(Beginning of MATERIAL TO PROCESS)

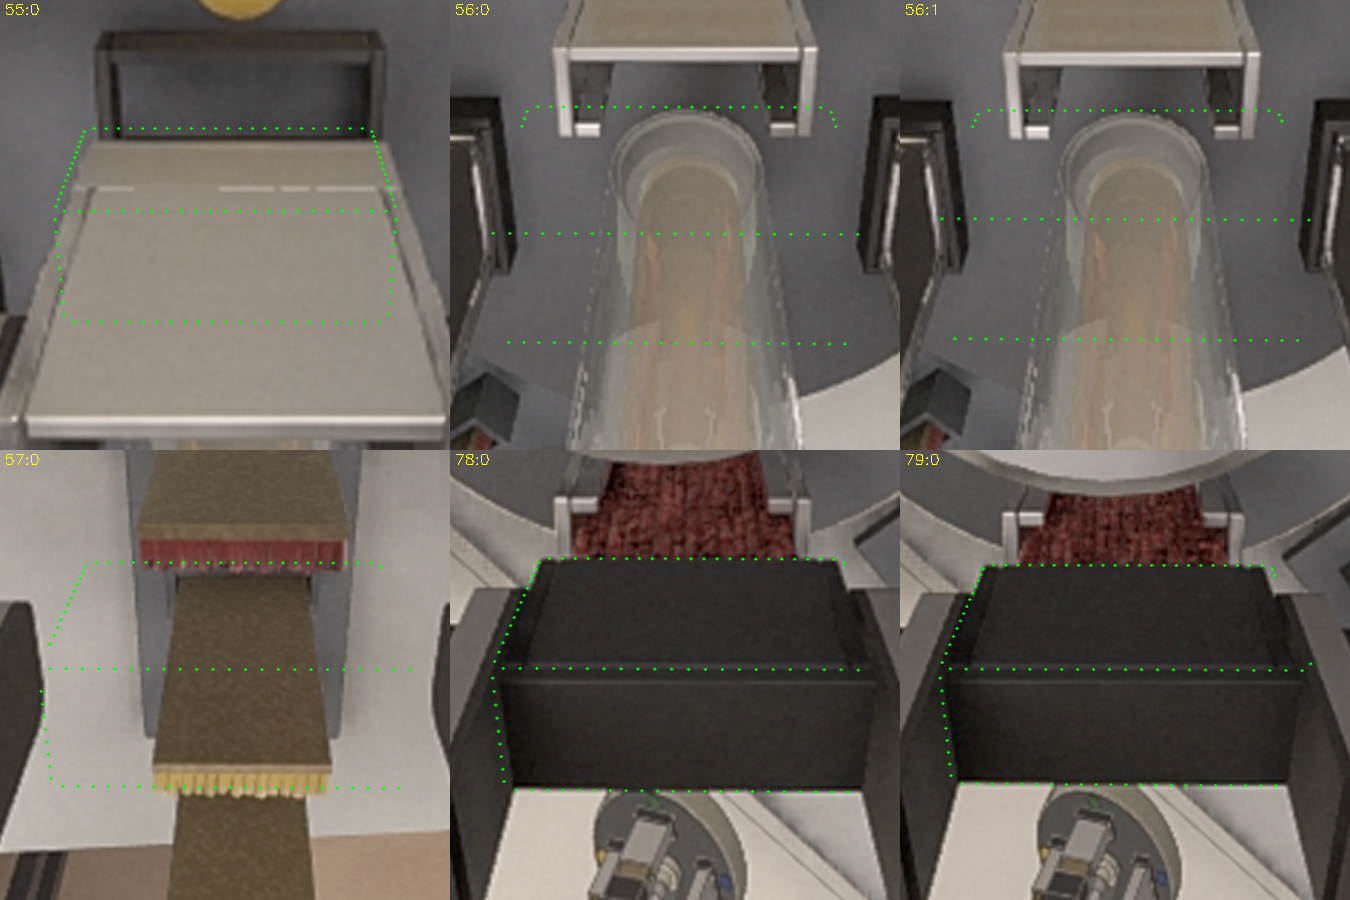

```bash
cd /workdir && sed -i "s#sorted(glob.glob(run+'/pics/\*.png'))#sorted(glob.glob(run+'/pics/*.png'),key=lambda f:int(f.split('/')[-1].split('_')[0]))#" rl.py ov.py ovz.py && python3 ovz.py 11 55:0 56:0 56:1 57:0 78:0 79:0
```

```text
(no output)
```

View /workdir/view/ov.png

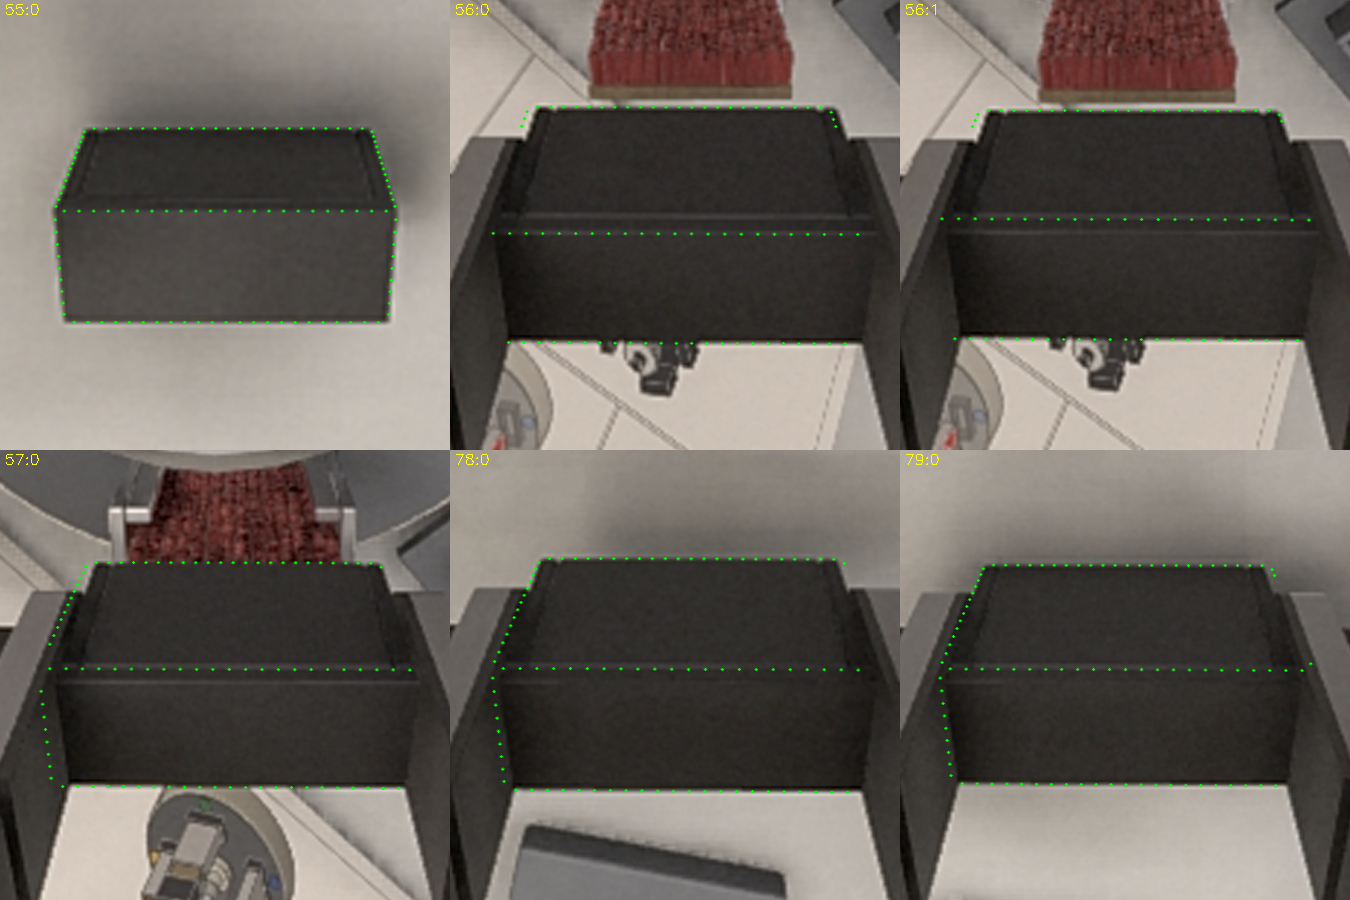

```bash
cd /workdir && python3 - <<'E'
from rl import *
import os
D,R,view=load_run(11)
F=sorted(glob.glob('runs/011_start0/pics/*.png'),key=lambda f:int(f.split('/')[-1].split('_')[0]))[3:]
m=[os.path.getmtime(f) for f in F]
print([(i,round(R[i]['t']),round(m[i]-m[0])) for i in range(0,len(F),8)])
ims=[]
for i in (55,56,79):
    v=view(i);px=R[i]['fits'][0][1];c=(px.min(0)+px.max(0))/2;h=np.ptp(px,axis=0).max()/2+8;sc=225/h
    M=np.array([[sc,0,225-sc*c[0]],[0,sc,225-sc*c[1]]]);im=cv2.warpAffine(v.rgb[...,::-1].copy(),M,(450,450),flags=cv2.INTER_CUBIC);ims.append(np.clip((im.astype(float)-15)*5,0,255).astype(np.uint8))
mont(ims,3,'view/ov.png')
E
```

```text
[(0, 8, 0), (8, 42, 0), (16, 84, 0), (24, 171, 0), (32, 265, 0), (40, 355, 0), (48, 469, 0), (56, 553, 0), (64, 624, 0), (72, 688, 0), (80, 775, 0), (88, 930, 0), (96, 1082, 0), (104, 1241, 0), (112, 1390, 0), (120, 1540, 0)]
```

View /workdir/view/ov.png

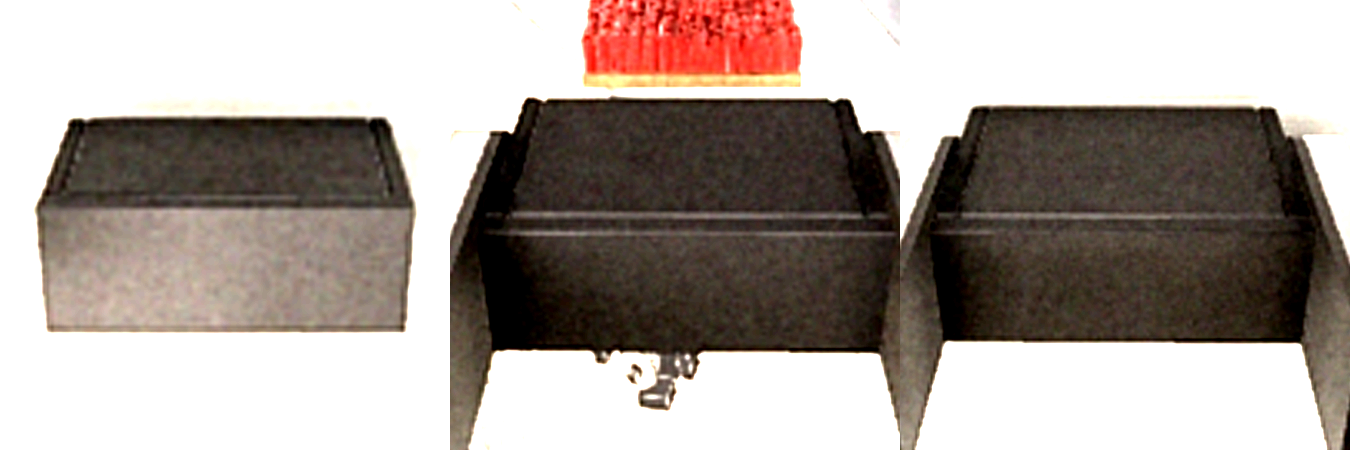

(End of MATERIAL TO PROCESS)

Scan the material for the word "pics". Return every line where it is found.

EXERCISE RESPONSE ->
cd /workdir && sed -i "s#sorted(glob.glob(run+'/pics/\*.png'))#sorted(glob.glob(run+'/pics/*.png'),key=lambda f:int(f.split('/')[-1].split('_')[0]))#" rl.py ov.py ovz.py && python3 ovz.py 11 55:0 56:0 56:1 57:0 78:0 79:0
F=sorted(glob.glob('runs/011_start0/pics/*.png'),key=lambda f:int(f.split('/')[-1].split('_')[0]))[3:]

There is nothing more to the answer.